Rabbi David Levinsky emailed his congregation and asked that those upset about reported anti-Semitic incidents contact School Board President Erin Grady and Superintendent Jill Gildea to advocate for anti-bias training and of a diversity program.

Speaking for 10 minutes, Caplan pointed out that he and two other board members were Jewish. He said the emails he received about anti-Semitic incidents were “pathetic”, “ignorant”, “absurd” and “insane”.

“I’m not mad that people are angry. Mr. Goldberg should be angry. All Jews in this community should be angry, all Latinos should be angry. All people of color should be. White people should be angry. Everyone should be upset. But we don’t solve this by threatening to be sued. I’d like to see that – I’d like to be prosecuted for being Jewish. The threats that reach us are pathetic, ignorant, just like the student who wrote the swastika in the classroom.

Caplan closed his comments with a call for parents:

“To all who are listening, teach your children the lessons that hate doesn’t fight hate. This is simply not the case. It just creates more animosity.”

Goldberg is the head of the high school’s social studies department. He spoke out in public comments and said he was a victim of anti-Semitism throughout his life. He said since finding the swastika he has learned of more than 60 recent incidents of racism and anti-Semitism in Park City schools.

“It went viral, and the students started talking, and pretty soon I was bombarded with incidents that can be construed as hate crimes or hate speech that is rampant throughout the district, especially in Ecker, Treasure and in high school.”

Goldberg said the district doesn’t have the resources to deal with the issue and he believes the swastika incident is the straw that broke the camel’s back.

“Staff training — we need a cultural change, a significant and major cultural change that happens from the top down. I find that odious. I believe the Jewish community here is committed to civic dialogue. And I think what you see is people got it. I know of a number of incidents, cases that have been brought specifically to the district, that have not been addressed or swept under the rug.

After Goldberg spoke, Caplan spoke to him directly, thanking him before adding that the Latinx community faces more discrimination than the Jewish community. Caplan then went back to condemning the emails the district had received about the incidents as being too critical.

Exchanges between board members and public commentators are not permitted at meetings, per rules posted on the board’s webpage.
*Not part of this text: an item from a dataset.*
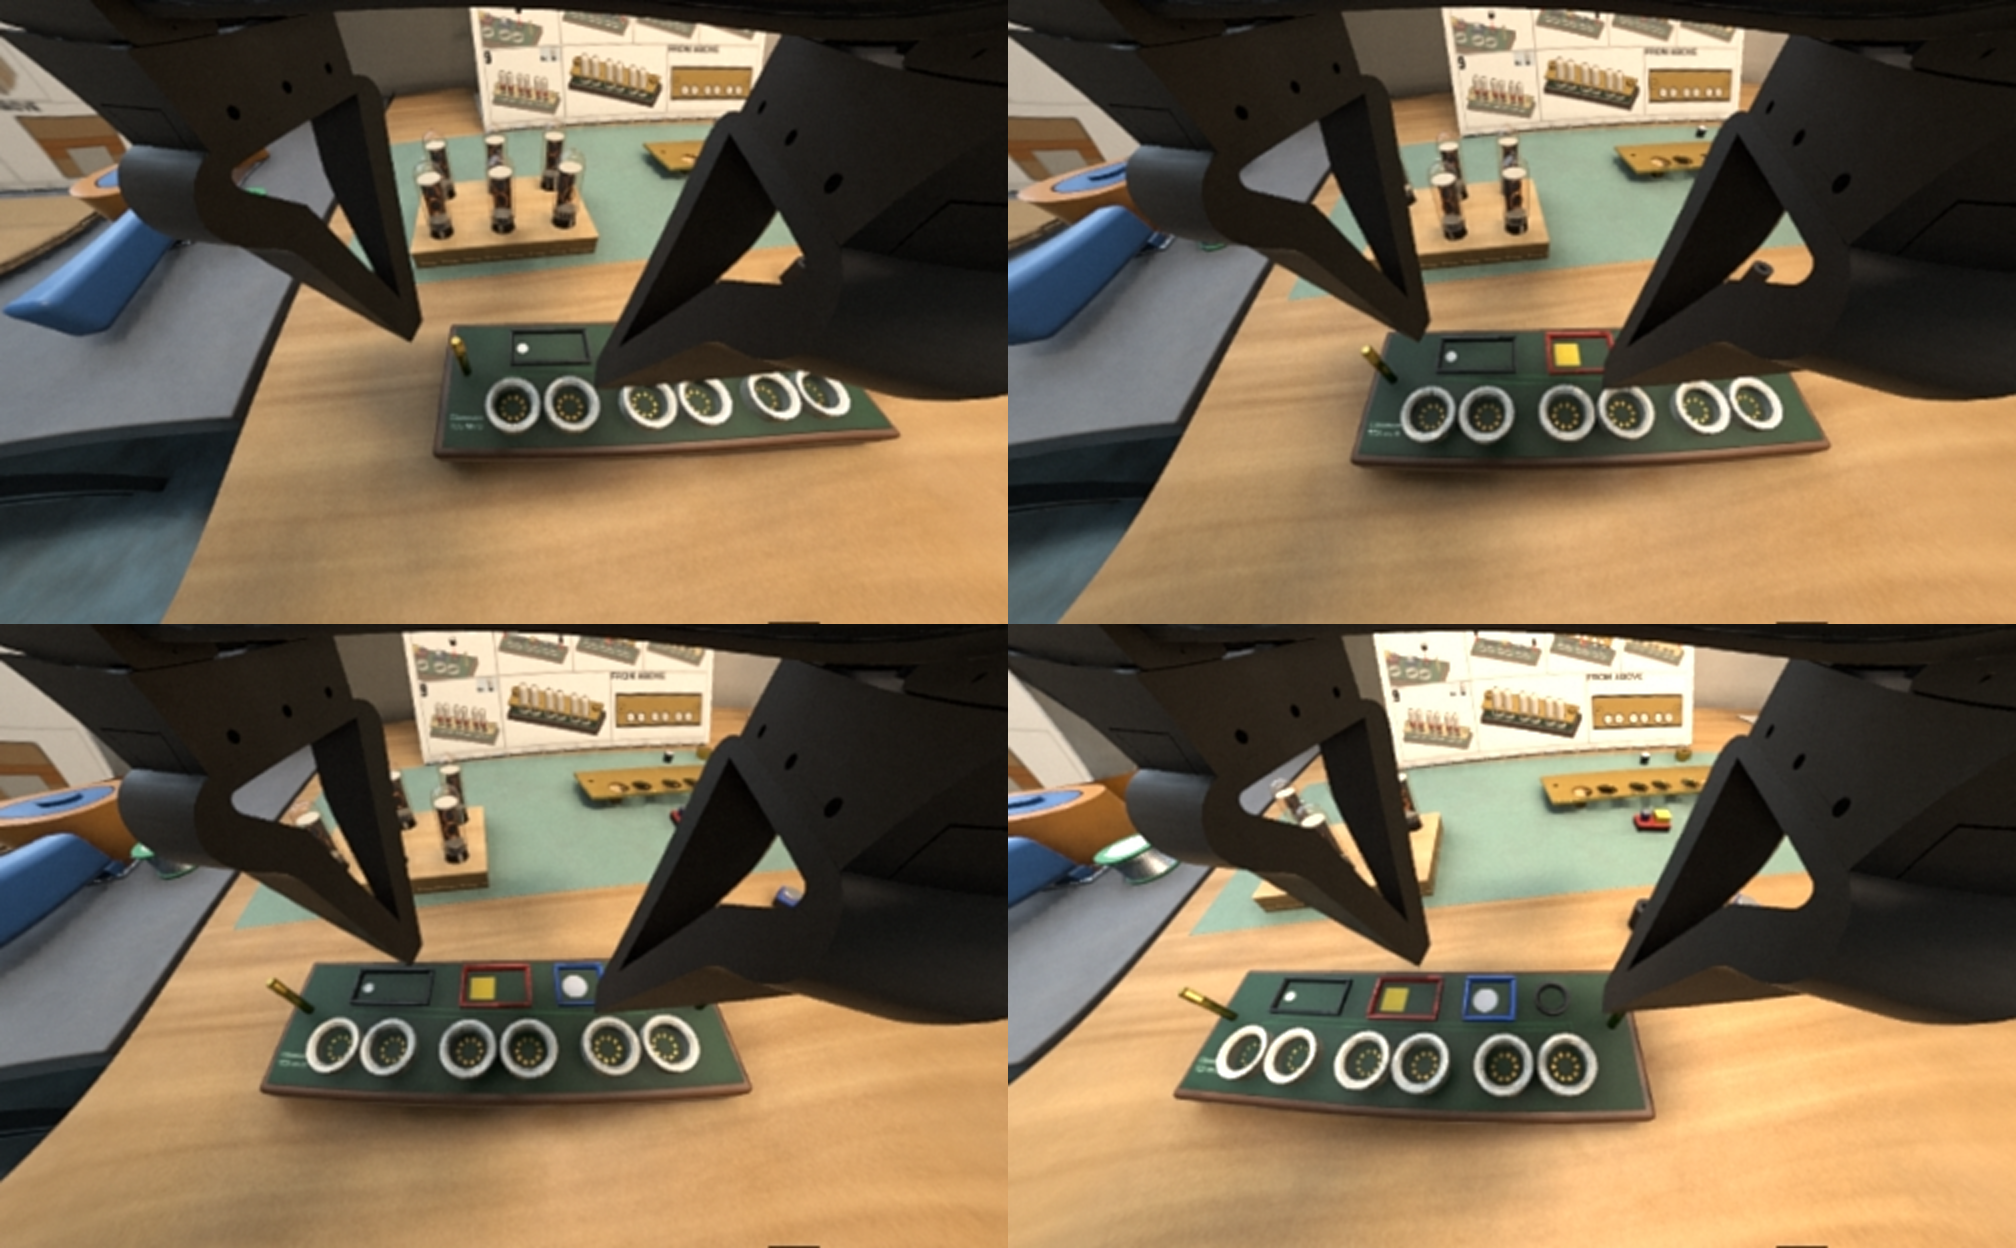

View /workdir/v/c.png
The Park City School Board also posted a letter on its website on Tuesday asking the community to weigh in on the hate speech problem, but refrain from denigrating emails and personal attacks on students. council members and district administration.

The school district will not comment to KPCW, after it said through its attorney last November that it would not engage with the station at least until the Summit County prosecutor’s investigation. on compliance with the mask mandate at Parley’s Park be completed.